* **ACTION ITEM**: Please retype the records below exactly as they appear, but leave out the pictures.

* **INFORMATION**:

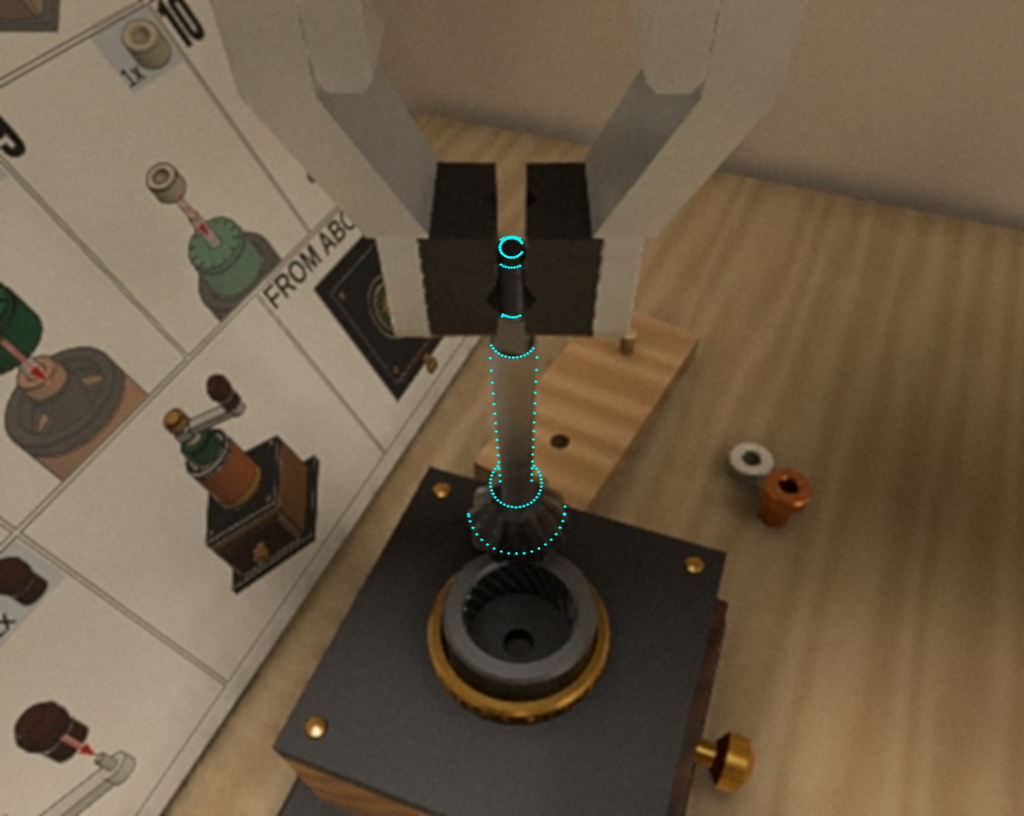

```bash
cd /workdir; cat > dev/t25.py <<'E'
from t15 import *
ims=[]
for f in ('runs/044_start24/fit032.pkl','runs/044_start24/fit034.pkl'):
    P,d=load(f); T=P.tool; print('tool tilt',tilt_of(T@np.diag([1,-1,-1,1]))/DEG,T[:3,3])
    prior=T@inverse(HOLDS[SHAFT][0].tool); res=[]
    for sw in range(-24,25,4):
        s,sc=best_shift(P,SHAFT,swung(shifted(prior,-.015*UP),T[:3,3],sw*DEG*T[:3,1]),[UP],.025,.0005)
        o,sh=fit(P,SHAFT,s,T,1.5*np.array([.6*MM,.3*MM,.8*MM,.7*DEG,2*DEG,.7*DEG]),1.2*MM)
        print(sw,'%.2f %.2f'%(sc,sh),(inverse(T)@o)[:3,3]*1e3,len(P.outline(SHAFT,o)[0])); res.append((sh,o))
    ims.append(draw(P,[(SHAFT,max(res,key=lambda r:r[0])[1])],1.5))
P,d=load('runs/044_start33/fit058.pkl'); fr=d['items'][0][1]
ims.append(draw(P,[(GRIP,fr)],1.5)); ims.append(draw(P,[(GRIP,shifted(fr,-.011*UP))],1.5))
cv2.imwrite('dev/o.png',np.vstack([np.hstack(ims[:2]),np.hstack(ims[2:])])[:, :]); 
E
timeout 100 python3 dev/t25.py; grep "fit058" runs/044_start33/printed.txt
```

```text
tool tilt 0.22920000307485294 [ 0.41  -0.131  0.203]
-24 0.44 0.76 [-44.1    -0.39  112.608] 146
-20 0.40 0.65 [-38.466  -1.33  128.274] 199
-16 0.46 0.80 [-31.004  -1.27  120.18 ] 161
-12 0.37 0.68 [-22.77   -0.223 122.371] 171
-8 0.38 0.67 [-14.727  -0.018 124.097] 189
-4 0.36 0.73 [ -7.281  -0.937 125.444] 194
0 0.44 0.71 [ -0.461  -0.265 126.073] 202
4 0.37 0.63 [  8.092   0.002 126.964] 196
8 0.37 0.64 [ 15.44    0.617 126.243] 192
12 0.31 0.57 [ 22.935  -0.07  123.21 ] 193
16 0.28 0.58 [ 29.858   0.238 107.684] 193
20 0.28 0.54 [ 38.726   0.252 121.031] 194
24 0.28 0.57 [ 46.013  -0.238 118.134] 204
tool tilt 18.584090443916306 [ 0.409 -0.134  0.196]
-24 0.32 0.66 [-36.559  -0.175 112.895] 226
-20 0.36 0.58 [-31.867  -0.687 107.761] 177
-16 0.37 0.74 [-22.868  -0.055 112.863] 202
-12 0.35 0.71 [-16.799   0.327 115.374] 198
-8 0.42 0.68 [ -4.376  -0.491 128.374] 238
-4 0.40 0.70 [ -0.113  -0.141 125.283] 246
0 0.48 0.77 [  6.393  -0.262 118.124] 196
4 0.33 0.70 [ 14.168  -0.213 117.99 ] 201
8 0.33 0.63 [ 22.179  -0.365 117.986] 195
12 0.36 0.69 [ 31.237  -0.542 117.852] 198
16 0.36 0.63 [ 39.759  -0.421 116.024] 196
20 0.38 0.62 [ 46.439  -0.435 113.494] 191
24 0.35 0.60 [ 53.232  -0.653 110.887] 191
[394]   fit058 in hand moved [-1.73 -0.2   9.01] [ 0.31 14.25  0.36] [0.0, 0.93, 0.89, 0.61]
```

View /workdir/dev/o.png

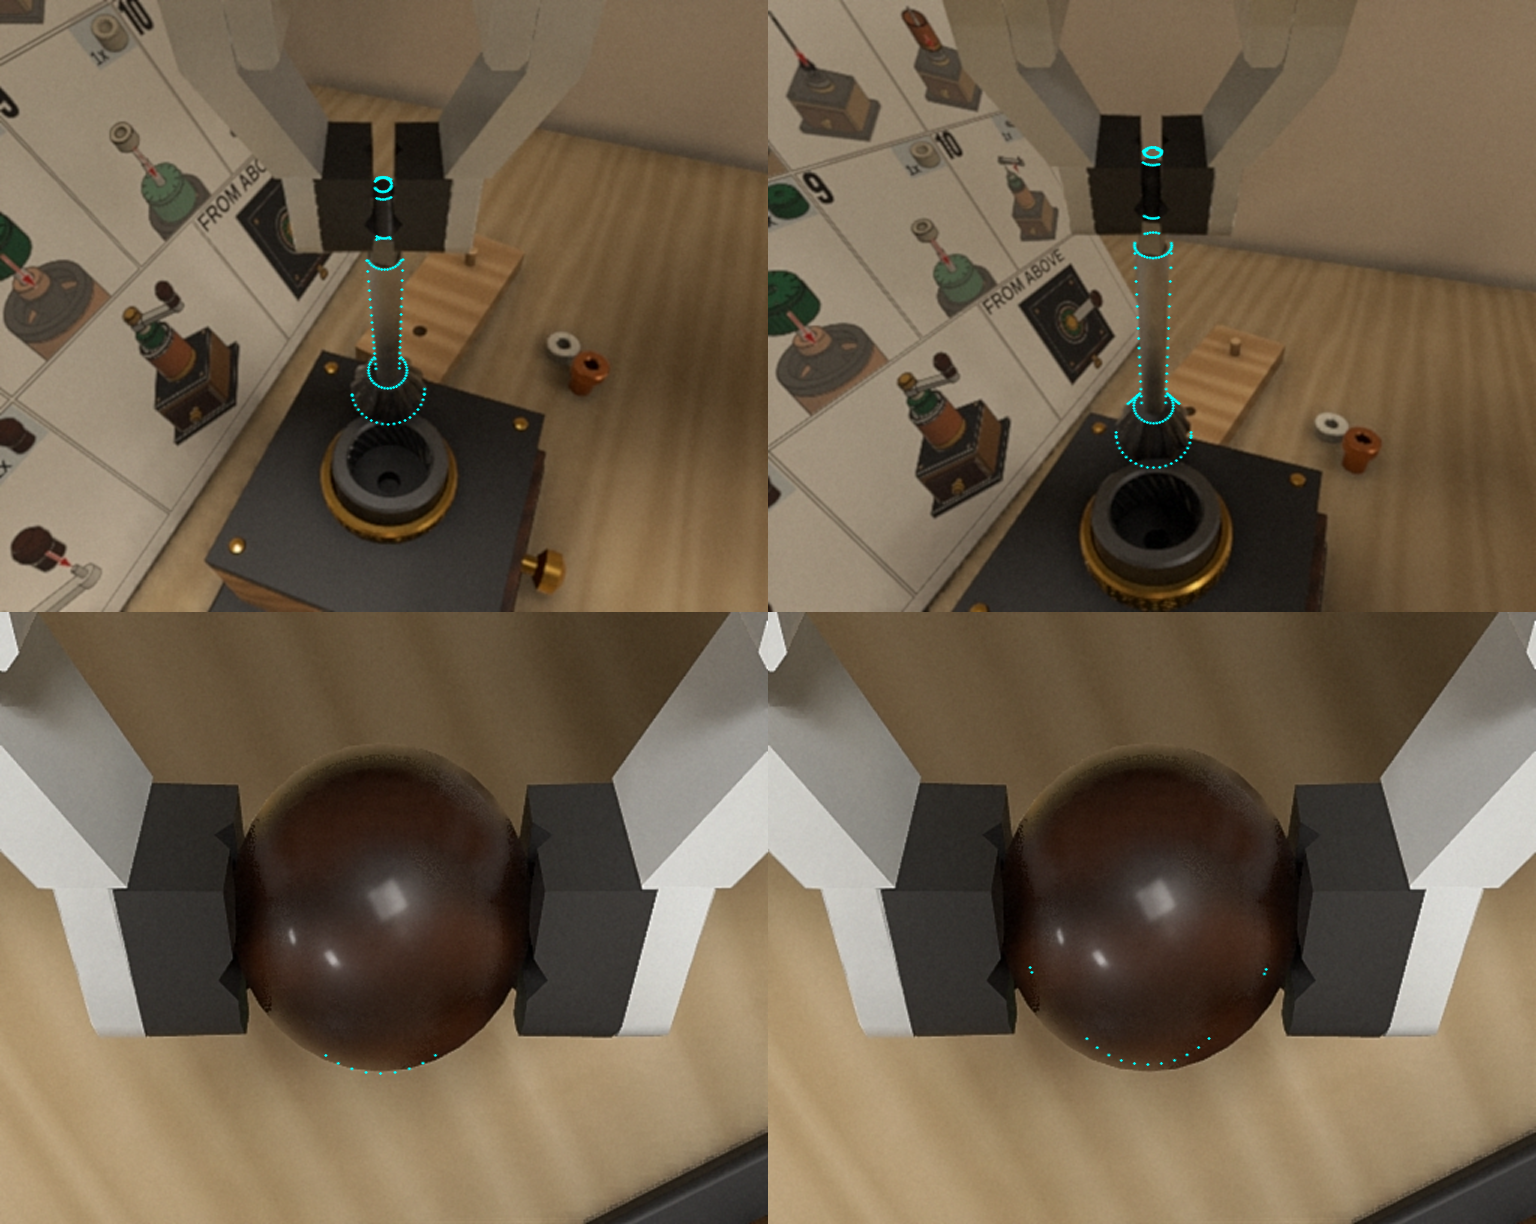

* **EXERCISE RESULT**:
```bash
cd /workdir; cat > dev/t25.py <<'E'
from t15 import *
ims=[]
for f in ('runs/044_start24/fit032.pkl','runs/044_start24/fit034.pkl'):
    P,d=load(f); T=P.tool; print('tool tilt',tilt_of(T@np.diag([1,-1,-1,1]))/DEG,T[:3,3])
    prior=T@inverse(HOLDS[SHAFT][0].tool); res=[]
    for sw in range(-24,25,4):
        s,sc=best_shift(P,SHAFT,swung(shifted(prior,-.015*UP),T[:3,3],sw*DEG*T[:3,1]),[UP],.025,.0005)
        o,sh=fit(P,SHAFT,s,T,1.5*np.array([.6*MM,.3*MM,.8*MM,.7*DEG,2*DEG,.7*DEG]),1.2*MM)
        print(sw,'%.2f %.2f'%(sc,sh),(inverse(T)@o)[:3,3]*1e3,len(P.outline(SHAFT,o)[0])); res.append((sh,o))
    ims.append(draw(P,[(SHAFT,max(res,key=lambda r:r[0])[1])],1.5))
P,d=load('runs/044_start33/fit058.pkl'); fr=d['items'][0][1]
ims.append(draw(P,[(GRIP,fr)],1.5)); ims.append(draw(P,[(GRIP,shifted(fr,-.011*UP))],1.5))
cv2.imwrite('dev/o.png',np.vstack([np.hstack(ims[:2]),np.hstack(ims[2:])])[:, :]); 
E
timeout 100 python3 dev/t25.py; grep "fit058" runs/044_start33/printed.txt
```

```text
tool tilt 0.22920000307485294 [ 0.41  -0.131  0.203]
-24 0.44 0.76 [-44.1    -0.39  112.608] 146
-20 0.40 0.65 [-38.466  -1.33  128.274] 199
-16 0.46 0.80 [-31.004  -1.27  120.18 ] 161
-12 0.37 0.68 [-22.77   -0.223 122.371] 171
-8 0.38 0.67 [-14.727  -0.018 124.097] 189
-4 0.36 0.73 [ -7.281  -0.937 125.444] 194
0 0.44 0.71 [ -0.461  -0.265 126.073] 202
4 0.37 0.63 [  8.092   0.002 126.964] 196
8 0.37 0.64 [ 15.44    0.617 126.243] 192
12 0.31 0.57 [ 22.935  -0.07  123.21 ] 193
16 0.28 0.58 [ 29.858   0.238 107.684] 193
20 0.28 0.54 [ 38.726   0.252 121.031] 194
24 0.28 0.57 [ 46.013  -0.238 118.134] 204
tool tilt 18.584090443916306 [ 0.409 -0.134  0.196]
-24 0.32 0.66 [-36.559  -0.175 112.895] 226
-20 0.36 0.58 [-31.867  -0.687 107.761] 177
-16 0.37 0.74 [-22.868  -0.055 112.863] 202
-12 0.35 0.71 [-16.799   0.327 115.374] 198
-8 0.42 0.68 [ -4.376  -0.491 128.374] 238
-4 0.40 0.70 [ -0.113  -0.141 125.283] 246
0 0.48 0.77 [  6.393  -0.262 118.124] 196
4 0.33 0.70 [ 14.168  -0.213 117.99 ] 201
8 0.33 0.63 [ 22.179  -0.365 117.986] 195
12 0.36 0.69 [ 31.237  -0.542 117.852] 198
16 0.36 0.63 [ 39.759  -0.421 116.024] 196
20 0.38 0.62 [ 46.439  -0.435 113.494] 191
24 0.35 0.60 [ 53.232  -0.653 110.887] 191
[394]   fit058 in hand moved [-1.73 -0.2   9.01] [ 0.31 14.25  0.36] [0.0, 0.93, 0.89, 0.61]
```

View /workdir/dev/o.png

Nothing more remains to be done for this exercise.